Plan: | Hees-Heseveld - 17 (Graafseweg 274) |
---|---|
Status: | onherroepelijk |
Plantype: | bestemmingsplan |
IMRO-idn: | NL.IMRO.0268.BP48W17-OH01 |
Met de ondertekening van het Verdrag van Valletta (Malta) in 1992 is in Nederland de beleidsmatige zorg voor het archeologisch bodemarchief aanzienlijk toegenomen. In het verdrag staat: Archeologische waarden dienen als onvervangbaar onderdeel van het culturele erfgoed te worden meegenomen en te worden ontzien bij de ontwikkeling en besluitvorming van ruimtelijke plannen.
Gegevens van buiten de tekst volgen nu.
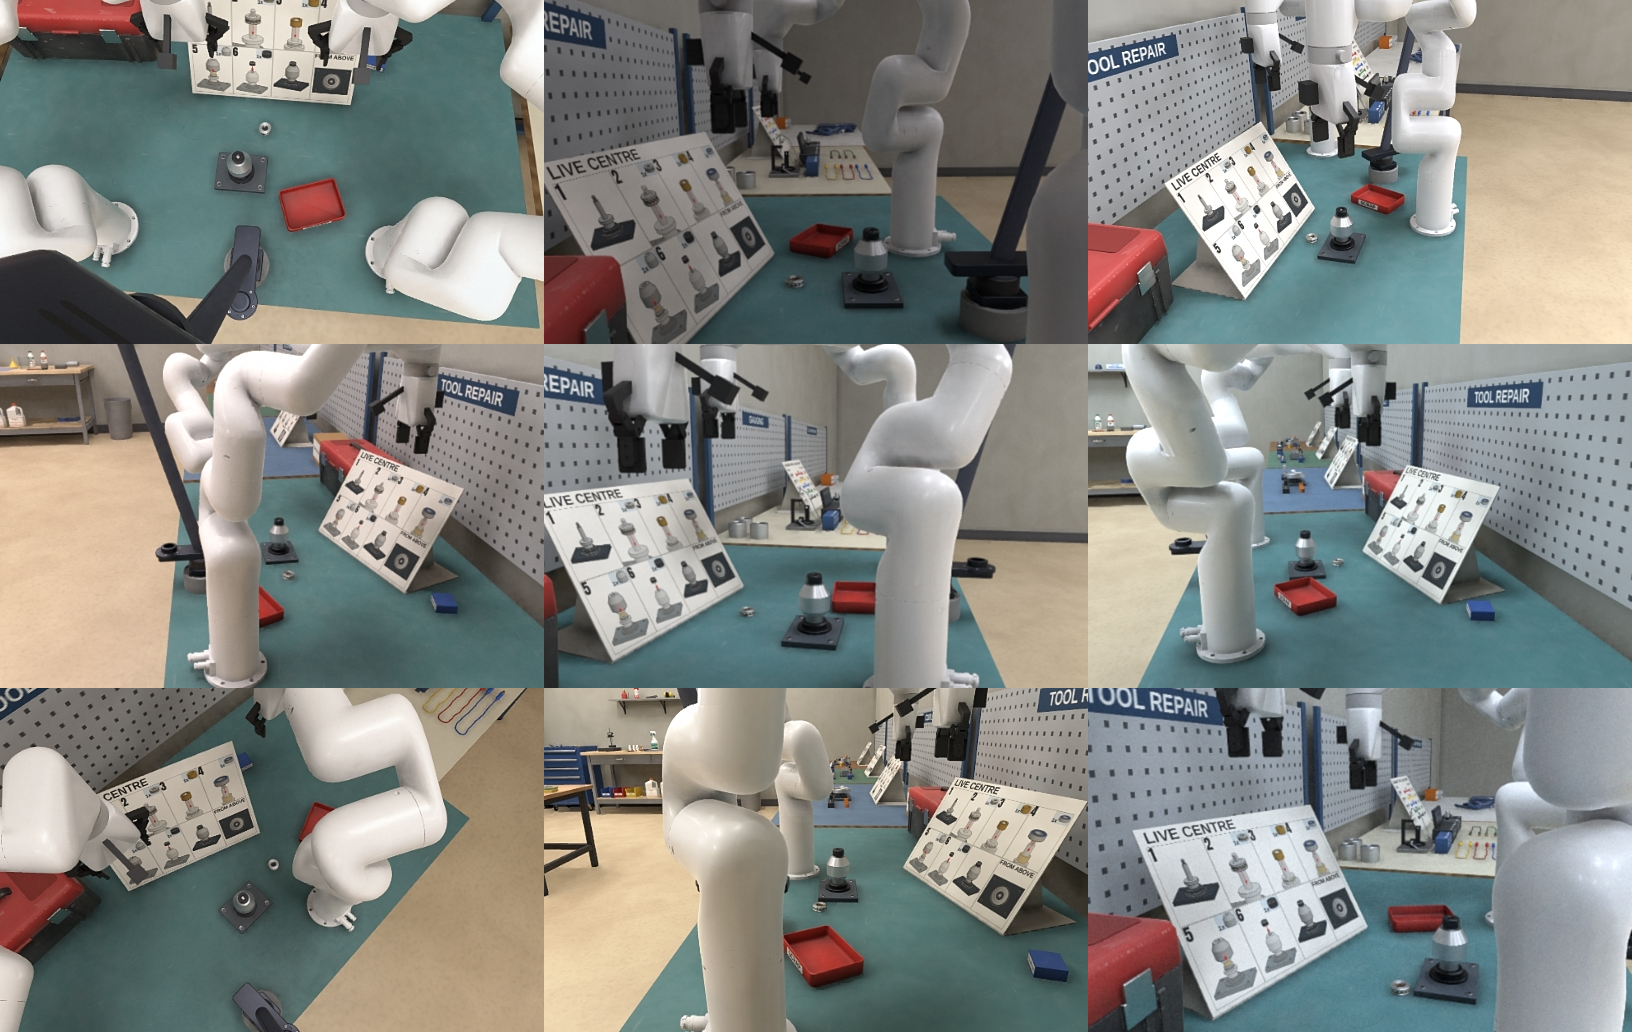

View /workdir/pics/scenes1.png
Mocht bescherming onvoldoende mogelijk zijn dan dient, volgens dit verdrag, de informatie te worden onttrokken aan de bodem via archeologisch onderzoek. Uitgangspunt hierbij is dat de initiatiefnemer van de verstoring van het bodemarchief de kosten van het onderzoek dient te dragen. Inmiddels zijn de uitgangspunten van het Verdrag in de Nederlandse wetgeving geïmplementeerd in de Monumentenwet 1988 via de wijzigingswet Wet op de Archeologische Monumentenzorg (WAMz, 1-9-2007).
Het archeologiebeleid van de gemeente Nijmegen is, in overeenstemming met Malta en de Monumentenwet 1988, er op gericht om het bodemarchief zoveel mogelijk te ontzien. Indien dat niet mogelijk is, wordt voorafgaande aan de bodemverstoring archeologisch onderzoek verricht. De wijze van onderzoek wordt bepaald op basis van de vast te stellen archeologische waarden en de aard en omvang van de bodemingrepen. De archeologische (in bredere zin: cultuurhistorische) kennis die hierbij wordt vergaard, levert informatie op die mede als inspiratiebron kan dienen voor het ontwerp van een gebouw of bij het inrichten van de openbare ruimte. Zo kan het 'verhaal van de plek' ook door toekomstige generaties nog worden gelezen.
Het zal duidelijk zijn dat een betere bescherming van het bodemarchief en vooral ook het tijdig meewegen van de archeologische belangen vraagt om een zo goed mogelijk inzicht in de verwachte ligging, verspreiding en aard van het bodemarchief. Om deze reden heeft Bureau Archeologie en Monumenten van de gemeente Nijmegen een archeologische beleidskaart ontwikkeld waarop de belangrijkste archeologische vindplaatsen en zones met hun waardering zijn aangegeven.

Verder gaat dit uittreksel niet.